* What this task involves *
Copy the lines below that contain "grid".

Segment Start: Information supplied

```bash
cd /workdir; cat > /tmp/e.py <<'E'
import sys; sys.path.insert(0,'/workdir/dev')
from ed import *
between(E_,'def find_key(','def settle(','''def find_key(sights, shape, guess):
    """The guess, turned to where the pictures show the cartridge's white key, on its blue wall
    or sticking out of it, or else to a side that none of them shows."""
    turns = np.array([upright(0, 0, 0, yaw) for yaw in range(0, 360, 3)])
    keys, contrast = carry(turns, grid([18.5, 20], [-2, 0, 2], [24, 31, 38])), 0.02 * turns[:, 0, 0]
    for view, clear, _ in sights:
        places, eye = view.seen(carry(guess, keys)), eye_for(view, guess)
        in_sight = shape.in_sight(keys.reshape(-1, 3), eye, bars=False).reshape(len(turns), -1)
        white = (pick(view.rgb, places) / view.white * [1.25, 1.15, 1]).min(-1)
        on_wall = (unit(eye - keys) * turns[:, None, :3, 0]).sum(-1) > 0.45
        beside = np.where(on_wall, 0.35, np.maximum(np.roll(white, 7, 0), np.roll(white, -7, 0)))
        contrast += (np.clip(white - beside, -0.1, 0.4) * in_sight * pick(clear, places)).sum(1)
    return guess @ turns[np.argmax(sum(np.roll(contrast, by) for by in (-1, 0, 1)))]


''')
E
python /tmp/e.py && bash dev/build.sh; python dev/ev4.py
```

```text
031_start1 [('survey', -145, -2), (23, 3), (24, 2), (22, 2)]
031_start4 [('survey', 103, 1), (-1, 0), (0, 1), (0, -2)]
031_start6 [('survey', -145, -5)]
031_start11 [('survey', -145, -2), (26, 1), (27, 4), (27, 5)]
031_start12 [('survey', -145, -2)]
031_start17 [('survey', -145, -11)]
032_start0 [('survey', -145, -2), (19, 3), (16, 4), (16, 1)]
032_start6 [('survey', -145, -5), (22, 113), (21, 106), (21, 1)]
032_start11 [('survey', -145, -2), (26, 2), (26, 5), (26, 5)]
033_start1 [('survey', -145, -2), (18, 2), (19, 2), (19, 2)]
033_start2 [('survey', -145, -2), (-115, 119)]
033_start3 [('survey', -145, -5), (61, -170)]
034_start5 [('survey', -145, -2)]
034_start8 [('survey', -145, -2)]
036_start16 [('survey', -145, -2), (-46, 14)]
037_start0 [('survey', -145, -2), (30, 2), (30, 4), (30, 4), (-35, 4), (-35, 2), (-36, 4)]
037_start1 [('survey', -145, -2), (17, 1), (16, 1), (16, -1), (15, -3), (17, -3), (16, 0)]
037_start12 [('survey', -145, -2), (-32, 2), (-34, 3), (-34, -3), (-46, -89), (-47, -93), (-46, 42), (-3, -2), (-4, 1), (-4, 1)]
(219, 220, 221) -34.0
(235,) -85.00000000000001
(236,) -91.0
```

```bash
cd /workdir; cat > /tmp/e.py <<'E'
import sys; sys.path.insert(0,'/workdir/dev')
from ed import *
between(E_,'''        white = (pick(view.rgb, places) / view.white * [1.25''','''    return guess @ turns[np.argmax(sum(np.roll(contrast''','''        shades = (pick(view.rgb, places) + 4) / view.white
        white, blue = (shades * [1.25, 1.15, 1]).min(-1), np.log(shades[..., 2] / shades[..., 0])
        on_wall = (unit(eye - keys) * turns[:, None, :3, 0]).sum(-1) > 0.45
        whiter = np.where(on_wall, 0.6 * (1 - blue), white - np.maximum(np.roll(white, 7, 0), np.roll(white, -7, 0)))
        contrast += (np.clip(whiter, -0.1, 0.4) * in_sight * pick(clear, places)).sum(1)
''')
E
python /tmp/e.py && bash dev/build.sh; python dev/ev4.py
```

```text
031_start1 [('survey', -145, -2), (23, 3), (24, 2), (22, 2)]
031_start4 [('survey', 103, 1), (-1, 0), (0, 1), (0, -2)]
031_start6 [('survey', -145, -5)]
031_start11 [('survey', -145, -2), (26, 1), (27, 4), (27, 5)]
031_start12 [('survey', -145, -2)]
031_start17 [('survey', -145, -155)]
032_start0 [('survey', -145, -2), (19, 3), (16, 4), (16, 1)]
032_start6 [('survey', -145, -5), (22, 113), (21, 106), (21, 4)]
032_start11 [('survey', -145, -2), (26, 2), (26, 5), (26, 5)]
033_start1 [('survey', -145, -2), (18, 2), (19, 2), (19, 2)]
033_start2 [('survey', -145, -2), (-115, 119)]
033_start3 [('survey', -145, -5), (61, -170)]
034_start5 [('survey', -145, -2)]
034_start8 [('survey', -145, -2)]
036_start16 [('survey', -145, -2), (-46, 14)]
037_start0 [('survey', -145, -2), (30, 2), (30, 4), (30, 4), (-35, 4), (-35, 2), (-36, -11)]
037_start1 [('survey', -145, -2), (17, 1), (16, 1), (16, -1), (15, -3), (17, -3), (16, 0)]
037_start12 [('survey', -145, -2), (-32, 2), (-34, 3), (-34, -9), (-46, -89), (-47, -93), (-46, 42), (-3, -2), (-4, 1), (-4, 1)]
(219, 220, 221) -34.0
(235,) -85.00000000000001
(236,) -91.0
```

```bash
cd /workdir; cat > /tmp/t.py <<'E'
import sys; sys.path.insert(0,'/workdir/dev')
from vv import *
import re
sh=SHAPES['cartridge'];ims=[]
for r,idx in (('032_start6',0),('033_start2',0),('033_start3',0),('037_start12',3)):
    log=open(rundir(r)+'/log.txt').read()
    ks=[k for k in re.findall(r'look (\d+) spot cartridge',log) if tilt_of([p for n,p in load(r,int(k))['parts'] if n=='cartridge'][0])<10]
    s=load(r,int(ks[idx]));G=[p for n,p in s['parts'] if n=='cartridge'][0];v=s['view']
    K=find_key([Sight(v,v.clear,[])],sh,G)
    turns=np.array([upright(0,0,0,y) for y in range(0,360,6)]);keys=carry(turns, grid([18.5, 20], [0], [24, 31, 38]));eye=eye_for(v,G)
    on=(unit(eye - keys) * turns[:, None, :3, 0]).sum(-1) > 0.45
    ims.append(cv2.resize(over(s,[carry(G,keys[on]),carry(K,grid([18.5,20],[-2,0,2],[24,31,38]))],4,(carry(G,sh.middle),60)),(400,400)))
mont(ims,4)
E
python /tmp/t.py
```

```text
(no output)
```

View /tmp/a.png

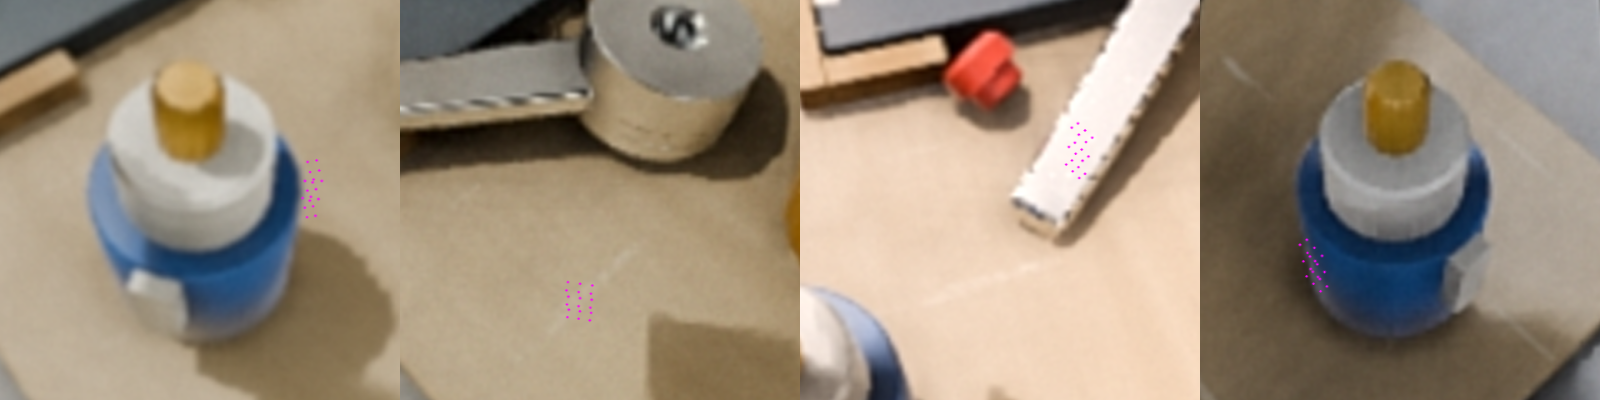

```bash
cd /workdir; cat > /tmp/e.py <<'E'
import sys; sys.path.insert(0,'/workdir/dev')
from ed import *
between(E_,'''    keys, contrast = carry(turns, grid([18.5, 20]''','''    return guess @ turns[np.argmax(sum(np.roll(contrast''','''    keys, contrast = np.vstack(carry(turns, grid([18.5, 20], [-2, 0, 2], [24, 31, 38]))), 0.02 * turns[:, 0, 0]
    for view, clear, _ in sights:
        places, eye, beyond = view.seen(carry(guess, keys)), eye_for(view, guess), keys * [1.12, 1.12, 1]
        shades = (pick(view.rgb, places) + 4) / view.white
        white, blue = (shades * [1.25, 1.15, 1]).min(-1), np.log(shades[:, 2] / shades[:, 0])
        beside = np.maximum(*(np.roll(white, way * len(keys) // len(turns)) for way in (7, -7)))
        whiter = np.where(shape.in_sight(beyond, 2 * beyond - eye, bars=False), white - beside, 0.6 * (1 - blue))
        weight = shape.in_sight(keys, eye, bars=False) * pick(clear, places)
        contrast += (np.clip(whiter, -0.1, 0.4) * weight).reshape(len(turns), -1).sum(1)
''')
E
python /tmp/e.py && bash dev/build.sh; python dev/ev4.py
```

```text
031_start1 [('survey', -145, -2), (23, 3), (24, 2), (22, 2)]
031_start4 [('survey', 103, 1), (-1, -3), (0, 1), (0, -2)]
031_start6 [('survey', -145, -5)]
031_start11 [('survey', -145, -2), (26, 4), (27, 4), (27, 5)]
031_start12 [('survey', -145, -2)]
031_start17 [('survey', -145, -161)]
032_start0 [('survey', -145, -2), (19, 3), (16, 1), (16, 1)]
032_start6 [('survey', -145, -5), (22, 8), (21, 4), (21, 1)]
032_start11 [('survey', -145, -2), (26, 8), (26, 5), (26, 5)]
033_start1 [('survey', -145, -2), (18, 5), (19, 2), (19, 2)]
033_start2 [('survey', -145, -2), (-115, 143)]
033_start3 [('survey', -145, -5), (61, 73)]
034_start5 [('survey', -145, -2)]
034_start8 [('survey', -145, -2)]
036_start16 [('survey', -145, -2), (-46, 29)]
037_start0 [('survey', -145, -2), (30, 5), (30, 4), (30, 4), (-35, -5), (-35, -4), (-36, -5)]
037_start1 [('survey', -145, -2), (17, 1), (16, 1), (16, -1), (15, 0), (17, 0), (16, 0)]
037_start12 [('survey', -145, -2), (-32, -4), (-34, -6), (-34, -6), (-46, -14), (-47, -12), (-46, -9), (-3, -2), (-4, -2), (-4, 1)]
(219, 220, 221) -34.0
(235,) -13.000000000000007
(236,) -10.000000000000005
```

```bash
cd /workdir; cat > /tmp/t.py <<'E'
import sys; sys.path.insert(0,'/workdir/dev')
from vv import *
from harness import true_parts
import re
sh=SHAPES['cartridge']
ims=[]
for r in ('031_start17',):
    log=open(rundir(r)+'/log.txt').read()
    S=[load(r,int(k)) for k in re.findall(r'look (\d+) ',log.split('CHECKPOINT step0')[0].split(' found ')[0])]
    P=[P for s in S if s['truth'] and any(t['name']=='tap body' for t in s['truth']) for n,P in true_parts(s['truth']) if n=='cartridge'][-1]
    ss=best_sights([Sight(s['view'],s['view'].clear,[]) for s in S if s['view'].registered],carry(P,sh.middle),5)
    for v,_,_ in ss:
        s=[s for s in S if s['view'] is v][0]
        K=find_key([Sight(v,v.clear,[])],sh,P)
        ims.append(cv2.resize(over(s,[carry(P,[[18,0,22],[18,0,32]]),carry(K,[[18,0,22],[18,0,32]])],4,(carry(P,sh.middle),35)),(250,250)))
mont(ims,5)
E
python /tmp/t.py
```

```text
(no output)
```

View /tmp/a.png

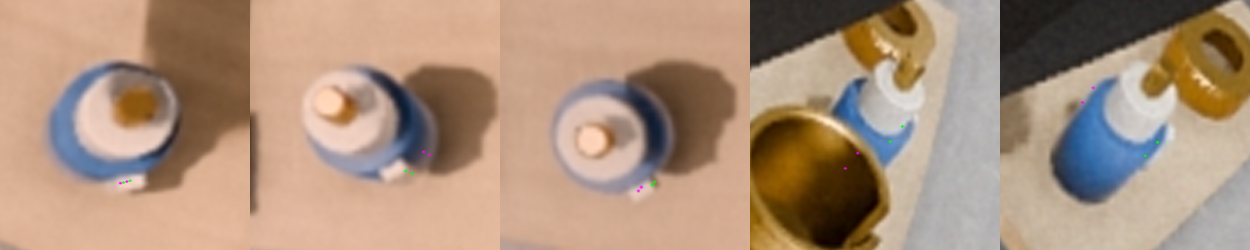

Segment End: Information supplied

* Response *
    keys, contrast = carry(turns, grid([18.5, 20], [-2, 0, 2], [24, 31, 38])), 0.02 * turns[:, 0, 0]
    turns=np.array([upright(0,0,0,y) for y in range(0,360,6)]);keys=carry(turns, grid([18.5, 20], [0], [24, 31, 38]));eye=eye_for(v,G)
    ims.append(cv2.resize(over(s,[carry(G,keys[on]),carry(K,grid([18.5,20],[-2,0,2],[24,31,38]))],4,(carry(G,sh.middle),60)),(400,400)))
between(E_,'''    keys, contrast = carry(turns, grid([18.5, 20]''','''    return guess @ turns[np.argmax(sum(np.roll(contrast''','''    keys, contrast = np.vstack(carry(turns, grid([18.5, 20], [-2, 0, 2], [24, 31, 38]))), 0.02 * turns[:, 0, 0]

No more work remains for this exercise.